Anatolian Shepherd Dog
This Turkish breed makes a wonderful loyal companion
to an active household.
SEE OUR TRAINING SERVICES
This Turkish breed makes a wonderful loyal companion to an active household. He’s fiercely loving to those he adores and makes a good guard dog
Anatolian Shepherd Dog Facts and Information
The Anatolian Shepherd dog makes a star pupil at the local training school, that is…in the right hands. Being a super intelligent and independent breed, they can quickly become bored and simply choose to do something much more fun – like lying down and refusing to budge. For this reason; they need a strong, yet gentle leader who has a good dose of doggy experience. So, if this is your first time owning a dog, this breed may not be the best choice. This breed thrives with the consistent owner who understands the importance of training and socialisation. Being historically bred to protect their ‘flock’ they need strong leadership and plenty of good socialisation as a pup to grow into a well-rounded dog. Puppy-preschools are a great way to start and offer your young pup exposure to different people and places. Enrolling in basic obedience is also recommended.
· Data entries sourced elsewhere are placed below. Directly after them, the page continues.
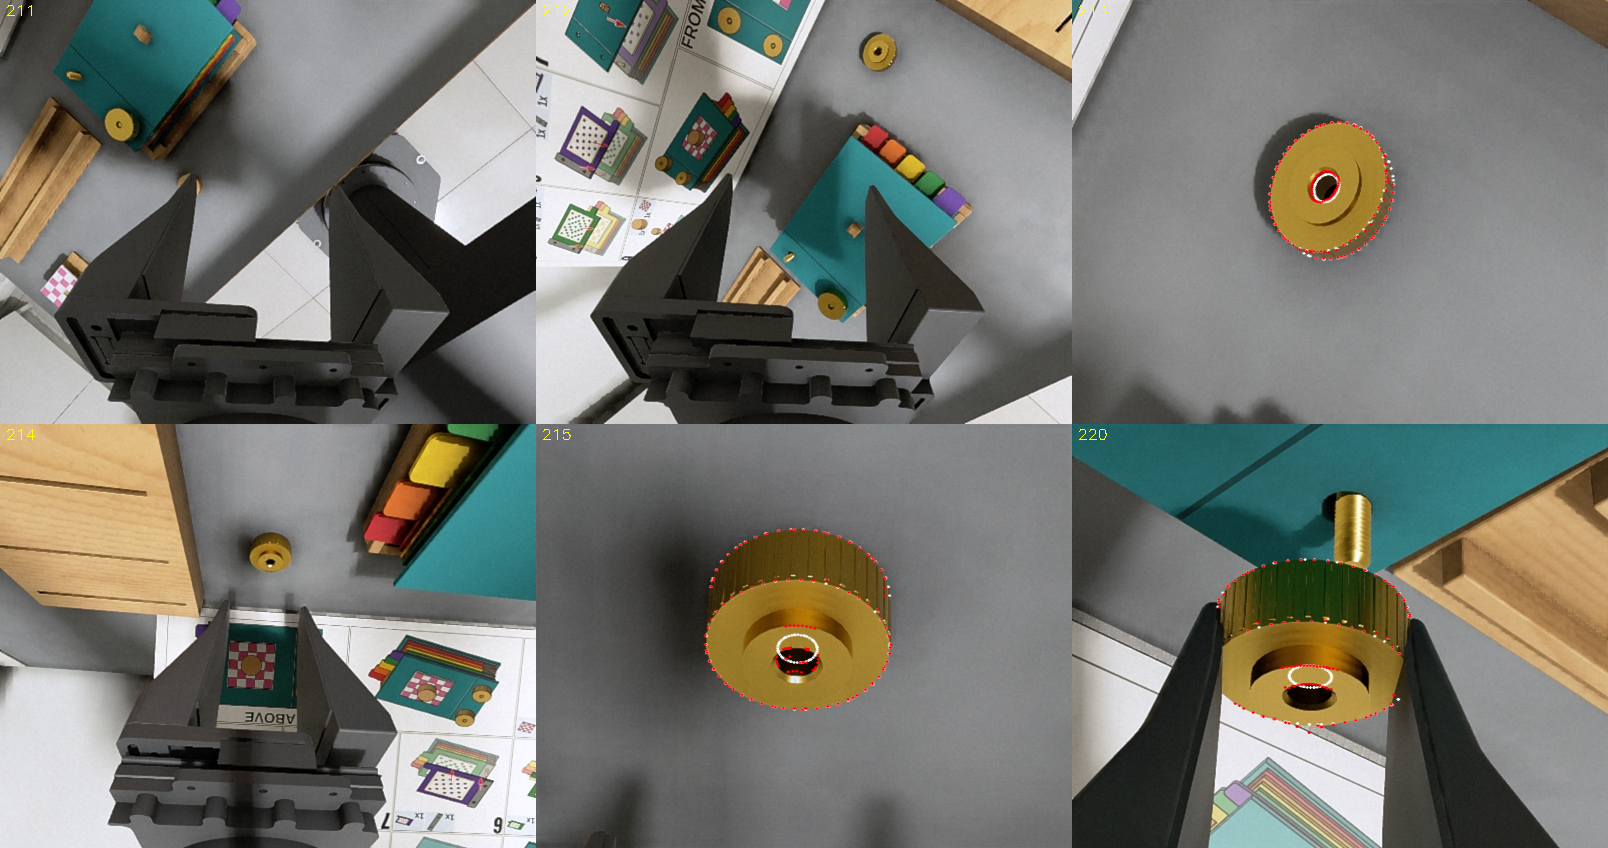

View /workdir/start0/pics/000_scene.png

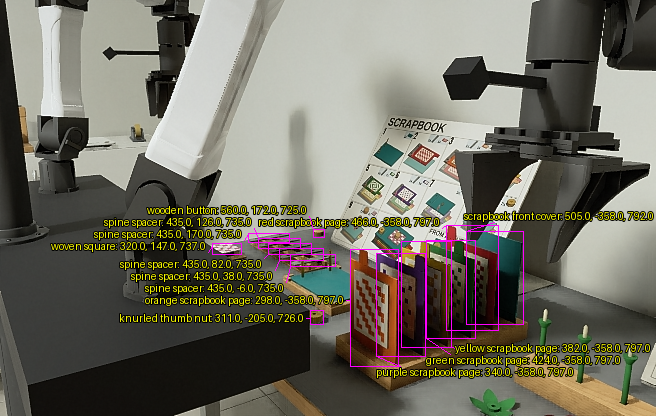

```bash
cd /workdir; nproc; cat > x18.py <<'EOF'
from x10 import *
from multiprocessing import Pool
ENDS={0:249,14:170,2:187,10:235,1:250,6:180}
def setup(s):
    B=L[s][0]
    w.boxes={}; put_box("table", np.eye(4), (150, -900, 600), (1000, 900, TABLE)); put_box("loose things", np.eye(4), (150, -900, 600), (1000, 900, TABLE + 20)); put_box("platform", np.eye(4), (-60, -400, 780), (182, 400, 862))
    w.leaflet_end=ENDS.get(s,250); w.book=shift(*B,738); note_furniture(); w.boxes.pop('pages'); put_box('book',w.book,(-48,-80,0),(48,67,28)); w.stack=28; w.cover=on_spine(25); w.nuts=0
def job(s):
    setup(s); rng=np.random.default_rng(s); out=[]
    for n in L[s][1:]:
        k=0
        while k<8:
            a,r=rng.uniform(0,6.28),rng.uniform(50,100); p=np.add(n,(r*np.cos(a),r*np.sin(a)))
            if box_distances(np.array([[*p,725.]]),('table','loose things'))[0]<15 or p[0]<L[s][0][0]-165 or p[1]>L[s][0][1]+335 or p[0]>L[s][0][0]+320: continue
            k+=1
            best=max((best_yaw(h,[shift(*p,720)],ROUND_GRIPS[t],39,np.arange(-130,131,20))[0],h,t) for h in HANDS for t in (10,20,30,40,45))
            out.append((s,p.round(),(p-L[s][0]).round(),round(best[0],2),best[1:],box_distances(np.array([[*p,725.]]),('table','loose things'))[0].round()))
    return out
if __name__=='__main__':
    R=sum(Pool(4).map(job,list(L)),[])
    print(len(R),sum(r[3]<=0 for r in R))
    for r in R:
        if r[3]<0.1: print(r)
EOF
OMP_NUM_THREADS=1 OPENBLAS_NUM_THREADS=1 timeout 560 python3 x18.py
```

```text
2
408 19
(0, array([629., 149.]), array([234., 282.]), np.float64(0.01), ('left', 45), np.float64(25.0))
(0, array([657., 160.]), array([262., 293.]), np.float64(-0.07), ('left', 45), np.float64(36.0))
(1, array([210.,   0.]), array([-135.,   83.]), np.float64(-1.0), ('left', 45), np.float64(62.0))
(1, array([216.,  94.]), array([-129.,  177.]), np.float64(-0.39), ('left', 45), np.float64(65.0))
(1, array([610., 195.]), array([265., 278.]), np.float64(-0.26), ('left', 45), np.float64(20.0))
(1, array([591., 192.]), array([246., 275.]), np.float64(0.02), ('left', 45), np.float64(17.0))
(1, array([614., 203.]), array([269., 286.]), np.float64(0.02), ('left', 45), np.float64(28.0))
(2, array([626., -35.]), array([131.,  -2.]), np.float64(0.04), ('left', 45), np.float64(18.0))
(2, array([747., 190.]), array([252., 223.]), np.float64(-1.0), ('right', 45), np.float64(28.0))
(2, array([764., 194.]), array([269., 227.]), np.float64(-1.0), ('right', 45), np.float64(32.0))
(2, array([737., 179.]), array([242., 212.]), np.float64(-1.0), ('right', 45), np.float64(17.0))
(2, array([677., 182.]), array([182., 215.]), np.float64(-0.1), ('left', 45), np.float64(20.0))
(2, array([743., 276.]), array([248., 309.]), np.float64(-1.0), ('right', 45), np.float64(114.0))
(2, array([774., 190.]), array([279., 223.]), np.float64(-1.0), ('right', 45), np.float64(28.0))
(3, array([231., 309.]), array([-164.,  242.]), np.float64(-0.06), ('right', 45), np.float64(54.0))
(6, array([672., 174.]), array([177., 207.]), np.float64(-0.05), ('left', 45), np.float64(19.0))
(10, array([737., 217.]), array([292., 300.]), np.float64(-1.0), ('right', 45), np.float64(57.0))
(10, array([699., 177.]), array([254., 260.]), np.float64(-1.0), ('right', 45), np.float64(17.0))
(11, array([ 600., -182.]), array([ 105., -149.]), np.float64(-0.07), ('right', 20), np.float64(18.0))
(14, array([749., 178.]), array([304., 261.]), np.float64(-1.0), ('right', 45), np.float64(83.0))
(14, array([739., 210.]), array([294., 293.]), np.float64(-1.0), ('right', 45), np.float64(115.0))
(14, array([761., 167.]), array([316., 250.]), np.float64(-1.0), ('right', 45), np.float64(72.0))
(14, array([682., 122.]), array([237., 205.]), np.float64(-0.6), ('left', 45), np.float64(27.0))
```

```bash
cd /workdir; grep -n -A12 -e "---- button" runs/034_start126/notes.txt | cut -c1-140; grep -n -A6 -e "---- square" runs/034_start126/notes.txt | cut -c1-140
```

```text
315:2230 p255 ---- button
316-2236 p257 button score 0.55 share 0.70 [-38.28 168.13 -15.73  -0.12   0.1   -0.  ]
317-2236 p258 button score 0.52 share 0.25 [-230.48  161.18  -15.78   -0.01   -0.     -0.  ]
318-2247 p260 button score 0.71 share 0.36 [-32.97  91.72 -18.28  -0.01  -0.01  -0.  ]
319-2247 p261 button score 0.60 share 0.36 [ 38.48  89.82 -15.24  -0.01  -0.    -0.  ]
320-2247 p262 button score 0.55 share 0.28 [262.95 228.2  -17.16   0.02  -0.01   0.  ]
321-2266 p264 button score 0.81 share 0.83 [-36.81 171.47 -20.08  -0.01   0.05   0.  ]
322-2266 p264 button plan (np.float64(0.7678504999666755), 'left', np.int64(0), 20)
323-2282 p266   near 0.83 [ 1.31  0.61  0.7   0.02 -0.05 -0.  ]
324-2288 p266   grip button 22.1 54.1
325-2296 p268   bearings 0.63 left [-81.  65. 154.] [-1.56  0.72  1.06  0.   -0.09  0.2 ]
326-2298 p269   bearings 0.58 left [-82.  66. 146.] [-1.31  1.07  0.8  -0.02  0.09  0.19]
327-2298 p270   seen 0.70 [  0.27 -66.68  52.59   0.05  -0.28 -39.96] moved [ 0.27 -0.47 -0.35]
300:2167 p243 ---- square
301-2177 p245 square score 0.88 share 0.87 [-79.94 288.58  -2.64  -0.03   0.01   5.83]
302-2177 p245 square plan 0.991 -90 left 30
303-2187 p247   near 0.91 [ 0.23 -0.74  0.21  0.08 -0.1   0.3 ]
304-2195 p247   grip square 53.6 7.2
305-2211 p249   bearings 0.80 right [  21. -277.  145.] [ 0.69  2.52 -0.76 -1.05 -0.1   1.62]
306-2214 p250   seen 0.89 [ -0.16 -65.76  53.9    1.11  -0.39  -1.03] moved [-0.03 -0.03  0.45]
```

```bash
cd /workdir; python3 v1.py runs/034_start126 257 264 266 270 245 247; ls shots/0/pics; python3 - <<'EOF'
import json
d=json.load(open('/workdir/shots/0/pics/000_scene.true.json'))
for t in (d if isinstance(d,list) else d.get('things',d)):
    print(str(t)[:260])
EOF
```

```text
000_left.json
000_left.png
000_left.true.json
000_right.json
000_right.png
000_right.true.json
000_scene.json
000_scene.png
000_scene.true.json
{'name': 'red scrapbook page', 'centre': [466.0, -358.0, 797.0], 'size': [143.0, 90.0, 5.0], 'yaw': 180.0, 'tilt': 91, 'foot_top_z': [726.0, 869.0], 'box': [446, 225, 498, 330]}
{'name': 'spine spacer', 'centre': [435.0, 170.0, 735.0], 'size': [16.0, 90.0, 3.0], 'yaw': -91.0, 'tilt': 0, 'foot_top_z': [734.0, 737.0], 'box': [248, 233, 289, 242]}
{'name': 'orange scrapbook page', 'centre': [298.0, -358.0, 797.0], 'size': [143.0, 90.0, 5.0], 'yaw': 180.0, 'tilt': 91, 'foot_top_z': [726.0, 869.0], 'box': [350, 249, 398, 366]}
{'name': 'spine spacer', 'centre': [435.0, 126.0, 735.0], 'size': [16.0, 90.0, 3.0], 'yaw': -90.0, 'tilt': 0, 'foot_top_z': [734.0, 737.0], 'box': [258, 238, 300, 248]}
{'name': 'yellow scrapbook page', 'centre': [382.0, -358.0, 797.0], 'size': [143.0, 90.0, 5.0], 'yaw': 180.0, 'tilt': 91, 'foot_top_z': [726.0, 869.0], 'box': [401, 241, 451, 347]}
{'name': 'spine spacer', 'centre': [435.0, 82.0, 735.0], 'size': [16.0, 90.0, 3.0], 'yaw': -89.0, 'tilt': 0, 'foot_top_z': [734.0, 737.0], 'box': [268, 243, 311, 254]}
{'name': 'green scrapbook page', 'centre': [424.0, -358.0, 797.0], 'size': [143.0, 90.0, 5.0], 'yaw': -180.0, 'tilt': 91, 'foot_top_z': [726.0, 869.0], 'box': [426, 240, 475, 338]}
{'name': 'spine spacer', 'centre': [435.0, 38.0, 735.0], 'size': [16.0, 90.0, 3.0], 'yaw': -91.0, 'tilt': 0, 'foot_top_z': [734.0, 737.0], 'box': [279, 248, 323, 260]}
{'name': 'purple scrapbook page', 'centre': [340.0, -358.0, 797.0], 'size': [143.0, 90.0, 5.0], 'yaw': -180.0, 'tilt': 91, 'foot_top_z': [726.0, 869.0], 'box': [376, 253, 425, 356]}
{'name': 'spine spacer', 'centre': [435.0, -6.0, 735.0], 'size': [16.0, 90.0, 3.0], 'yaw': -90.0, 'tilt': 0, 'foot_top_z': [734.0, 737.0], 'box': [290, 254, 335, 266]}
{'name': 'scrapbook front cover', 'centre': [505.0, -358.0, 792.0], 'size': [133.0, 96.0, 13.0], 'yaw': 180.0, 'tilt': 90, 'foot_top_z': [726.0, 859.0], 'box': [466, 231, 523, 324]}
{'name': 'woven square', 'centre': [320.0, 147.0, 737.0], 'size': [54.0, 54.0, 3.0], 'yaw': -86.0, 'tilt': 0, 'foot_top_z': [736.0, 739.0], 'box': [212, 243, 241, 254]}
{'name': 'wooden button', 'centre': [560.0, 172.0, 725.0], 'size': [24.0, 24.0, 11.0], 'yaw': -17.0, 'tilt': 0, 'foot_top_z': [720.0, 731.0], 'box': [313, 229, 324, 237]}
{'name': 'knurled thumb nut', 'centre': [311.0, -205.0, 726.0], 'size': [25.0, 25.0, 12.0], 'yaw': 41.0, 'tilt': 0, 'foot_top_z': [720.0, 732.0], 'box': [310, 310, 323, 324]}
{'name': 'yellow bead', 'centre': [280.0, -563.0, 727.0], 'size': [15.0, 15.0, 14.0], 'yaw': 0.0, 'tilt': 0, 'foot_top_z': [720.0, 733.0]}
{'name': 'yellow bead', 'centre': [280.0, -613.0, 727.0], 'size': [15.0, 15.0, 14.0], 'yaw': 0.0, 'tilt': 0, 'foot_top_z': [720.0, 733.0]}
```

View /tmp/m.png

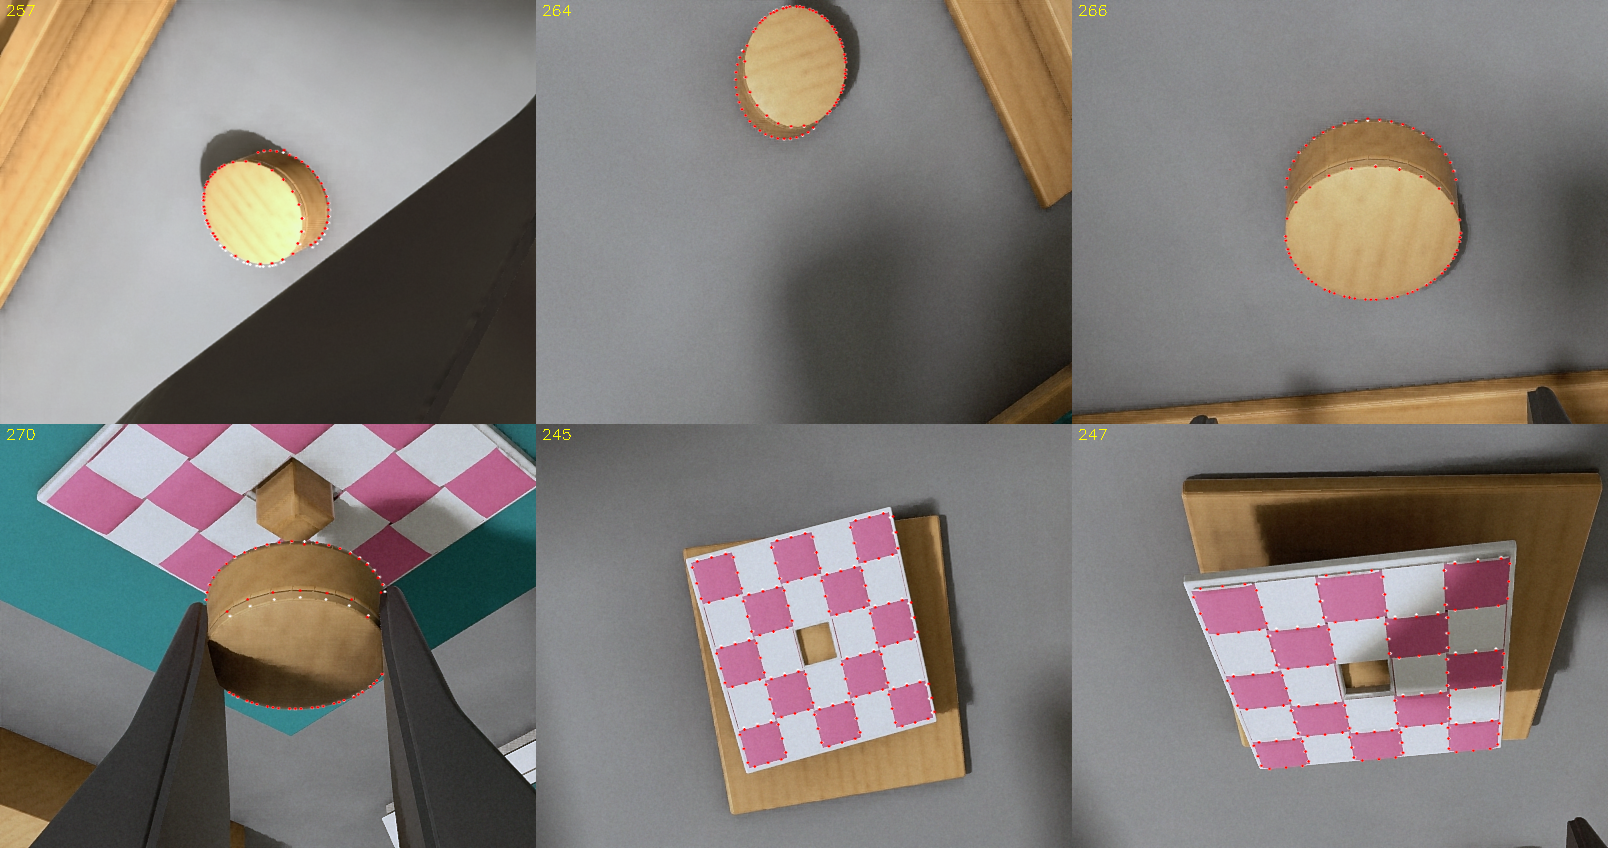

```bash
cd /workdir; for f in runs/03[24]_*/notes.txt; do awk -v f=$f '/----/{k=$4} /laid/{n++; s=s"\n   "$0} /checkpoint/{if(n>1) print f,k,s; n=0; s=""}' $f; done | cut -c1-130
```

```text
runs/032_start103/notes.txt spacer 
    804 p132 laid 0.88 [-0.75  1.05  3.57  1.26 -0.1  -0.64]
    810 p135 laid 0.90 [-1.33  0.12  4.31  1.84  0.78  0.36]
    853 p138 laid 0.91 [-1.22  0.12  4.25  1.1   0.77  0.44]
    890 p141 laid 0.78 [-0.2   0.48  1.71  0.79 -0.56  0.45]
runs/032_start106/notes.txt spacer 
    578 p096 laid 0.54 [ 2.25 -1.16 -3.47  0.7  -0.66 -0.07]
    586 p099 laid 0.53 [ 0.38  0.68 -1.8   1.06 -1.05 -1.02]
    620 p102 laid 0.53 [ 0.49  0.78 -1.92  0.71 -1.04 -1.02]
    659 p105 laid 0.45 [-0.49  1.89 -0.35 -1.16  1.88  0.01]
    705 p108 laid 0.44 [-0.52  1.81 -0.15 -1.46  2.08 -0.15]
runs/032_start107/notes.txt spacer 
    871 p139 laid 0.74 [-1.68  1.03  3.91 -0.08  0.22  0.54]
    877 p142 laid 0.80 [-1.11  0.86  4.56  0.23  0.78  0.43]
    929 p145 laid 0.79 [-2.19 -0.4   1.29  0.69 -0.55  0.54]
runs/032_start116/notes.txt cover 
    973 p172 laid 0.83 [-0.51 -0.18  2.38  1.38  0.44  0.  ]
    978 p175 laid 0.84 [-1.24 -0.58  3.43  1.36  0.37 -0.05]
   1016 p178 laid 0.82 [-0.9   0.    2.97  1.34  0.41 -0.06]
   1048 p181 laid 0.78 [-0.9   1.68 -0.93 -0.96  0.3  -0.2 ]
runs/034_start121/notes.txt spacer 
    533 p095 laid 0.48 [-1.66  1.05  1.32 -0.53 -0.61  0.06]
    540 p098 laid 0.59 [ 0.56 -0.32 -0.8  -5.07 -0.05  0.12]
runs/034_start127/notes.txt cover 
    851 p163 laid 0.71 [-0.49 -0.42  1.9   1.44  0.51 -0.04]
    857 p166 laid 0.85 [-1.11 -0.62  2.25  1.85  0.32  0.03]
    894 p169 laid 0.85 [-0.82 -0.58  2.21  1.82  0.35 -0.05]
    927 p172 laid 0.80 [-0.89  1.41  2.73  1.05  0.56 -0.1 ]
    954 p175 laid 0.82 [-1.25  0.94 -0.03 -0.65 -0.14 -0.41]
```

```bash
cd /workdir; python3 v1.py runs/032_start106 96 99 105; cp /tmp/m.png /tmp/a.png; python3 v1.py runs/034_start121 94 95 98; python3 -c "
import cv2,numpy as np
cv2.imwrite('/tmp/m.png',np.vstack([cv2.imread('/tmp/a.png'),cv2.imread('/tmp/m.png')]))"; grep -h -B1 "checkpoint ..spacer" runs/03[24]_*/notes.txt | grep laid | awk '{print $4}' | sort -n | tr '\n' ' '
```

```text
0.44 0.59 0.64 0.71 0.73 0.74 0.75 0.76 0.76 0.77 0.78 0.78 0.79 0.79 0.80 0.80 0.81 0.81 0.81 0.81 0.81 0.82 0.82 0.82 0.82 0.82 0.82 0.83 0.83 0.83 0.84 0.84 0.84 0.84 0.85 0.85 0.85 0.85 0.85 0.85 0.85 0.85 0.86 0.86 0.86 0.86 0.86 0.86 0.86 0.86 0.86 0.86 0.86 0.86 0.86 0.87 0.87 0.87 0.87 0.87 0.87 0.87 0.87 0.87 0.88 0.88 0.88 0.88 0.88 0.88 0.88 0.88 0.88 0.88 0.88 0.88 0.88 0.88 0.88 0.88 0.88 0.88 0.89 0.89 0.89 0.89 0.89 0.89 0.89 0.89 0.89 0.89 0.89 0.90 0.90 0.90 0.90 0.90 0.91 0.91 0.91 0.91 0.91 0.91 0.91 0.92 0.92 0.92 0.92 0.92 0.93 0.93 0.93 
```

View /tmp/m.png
Like with all breeds, training needs to begin the second you bring your bundle of fluff home. Having a clear set of rules will keep everyone on track in terms of what you expect from your pup. The Anatolian Shepherd will grow into a very large dog, so the behaviour you allow and encourage now (like jumping), may not be so cute in a 45kg canine companion. Doggy manners are paramount for large dogs – no pushing past you through doors or on stairways, sitting before they eat and no jumping. On-leash training is also important as this dog will literally drag you down the street if not correctly trained. Being a ‘protective’ breed, training will also ensure you have a well-mannered and controllable dog.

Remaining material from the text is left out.